2. a preparation method of preparing the Venenum apis polypeptide effective site described in right 1, it is characterized in that: dissolve the thick Venenum apis of wasp of collecting, pour in Dialysis tubing, tighten suitable for readingly, the Dialysis tubing installing is put into the beaker that fills distilled water, shaking table concussion dialysis, stir, after 12-24 hour, get peritoneal effluent dry, desalination, then be drying to obtain; Wherein Dialysis tubing refers to that molecular cut off is the bag filter of 25KDa, is dried and refers to that lyophilization or concentrating under reduced pressure are dried, and the thick Venenum apis of wasp refers to the Venenum apis in the narrow abdomen Vespa of Hymenoptera Vespoidea side insect bodies.
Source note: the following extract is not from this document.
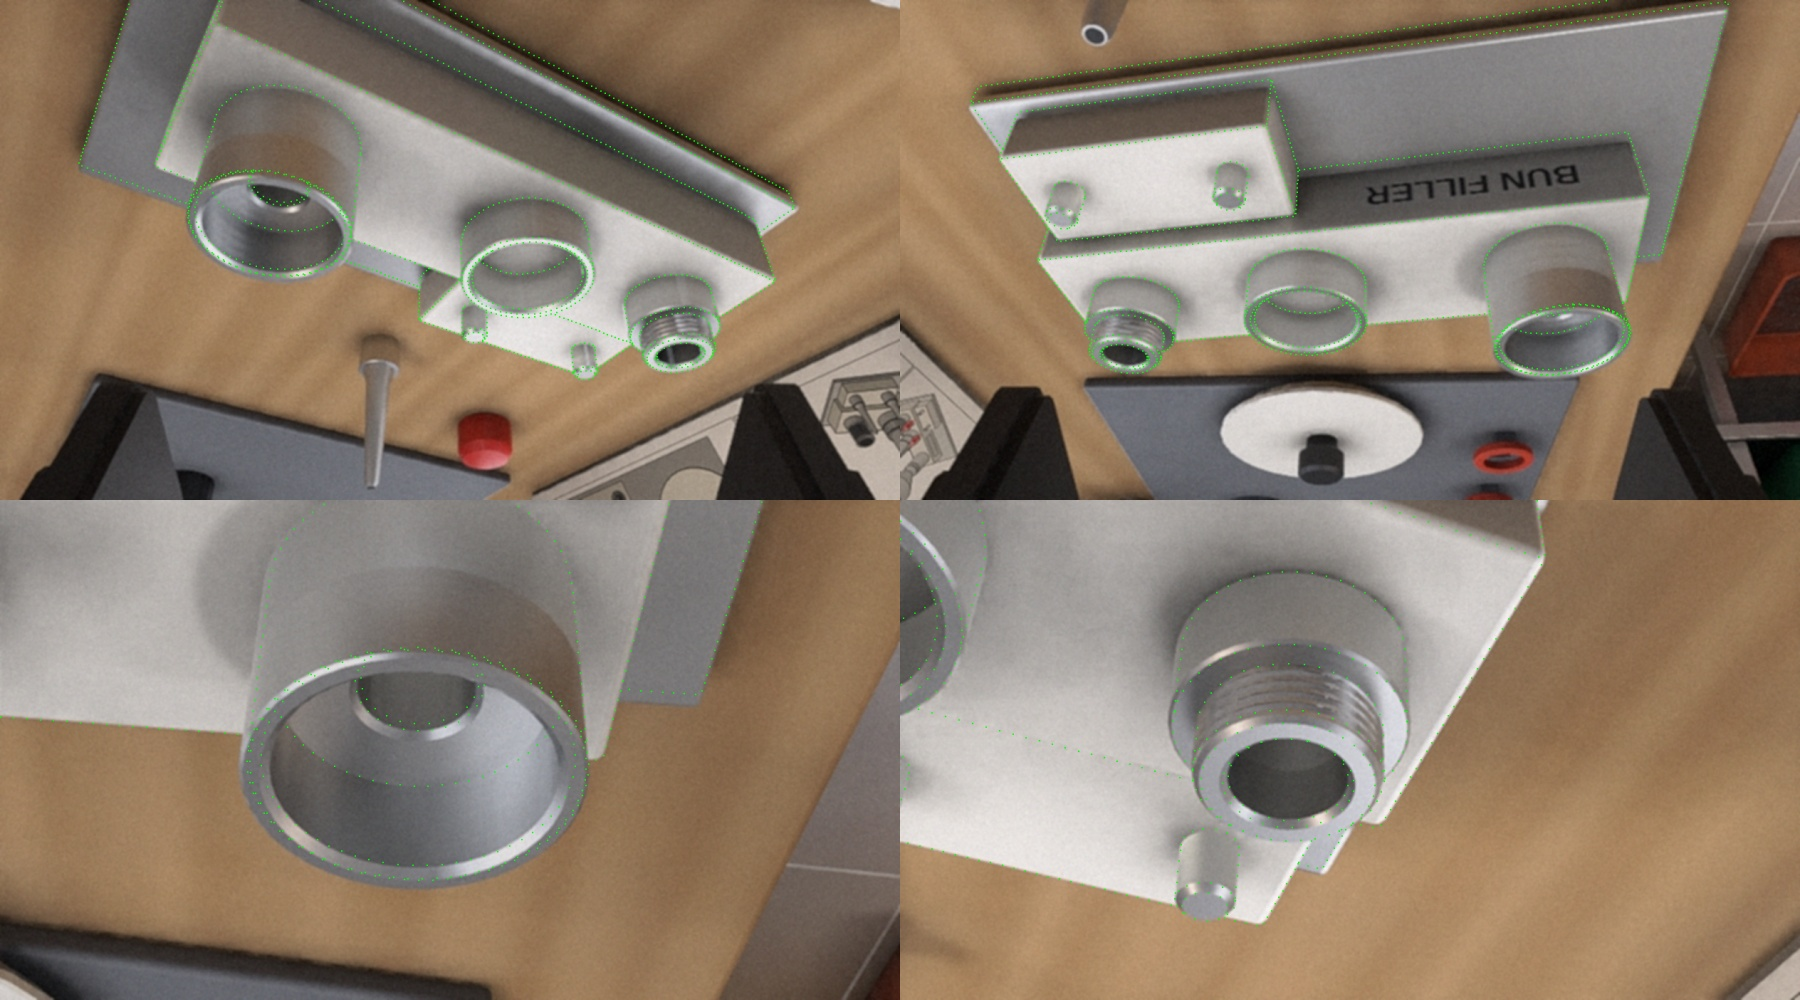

3. the arbitrary described Venenum apis polypeptide effective site of claim 1-2, for the preparation of the purposes of control cardiovascular and cerebrovascular diseases medicament, is characterized in that: described cardiovascular and cerebrovascular disease refers to ischemic cerebrovascular, ischemic cardiovascular.

4. according to the purposes of claim 3, it is characterized in that described cardiovascular and cerebrovascular disease refers to heart infarction, thrombus of heart blood vessel, cerebral thrombosis, cerebral infarction, urgency/chronic cerebral apoplexy and/or cerebral infarction injury sequela; Wherein cerebral infarction injury sequela refers to lateral deviation paralysis, hemidysesthesia, hemianopsia, face tongue paralysis, aphasia, general paralysis.

5. according to the purposes of claim 3, it is characterized in that: described purposes is embodied by pharmaceutical preparation, medical apparatus and instruments, cosmetics of everyday use form; The form of described pharmaceutical preparation, medical apparatus and instruments, daily chemical products is hydrogel, frothy gel, liniment, cataplasma, lyophilized powder, water preparation, aerosol, suppository, externally-applied liniment, ointment.

6. a pharmaceutical composition with control cardiovascular and cerebrovascular disease effect, is characterized in that: this pharmaceutical composition contain treatment effective dose according to Venenum apis polypeptide effective site, pharmaceutic adjuvant, pharmaceutical carrier or the dressing of claim 1.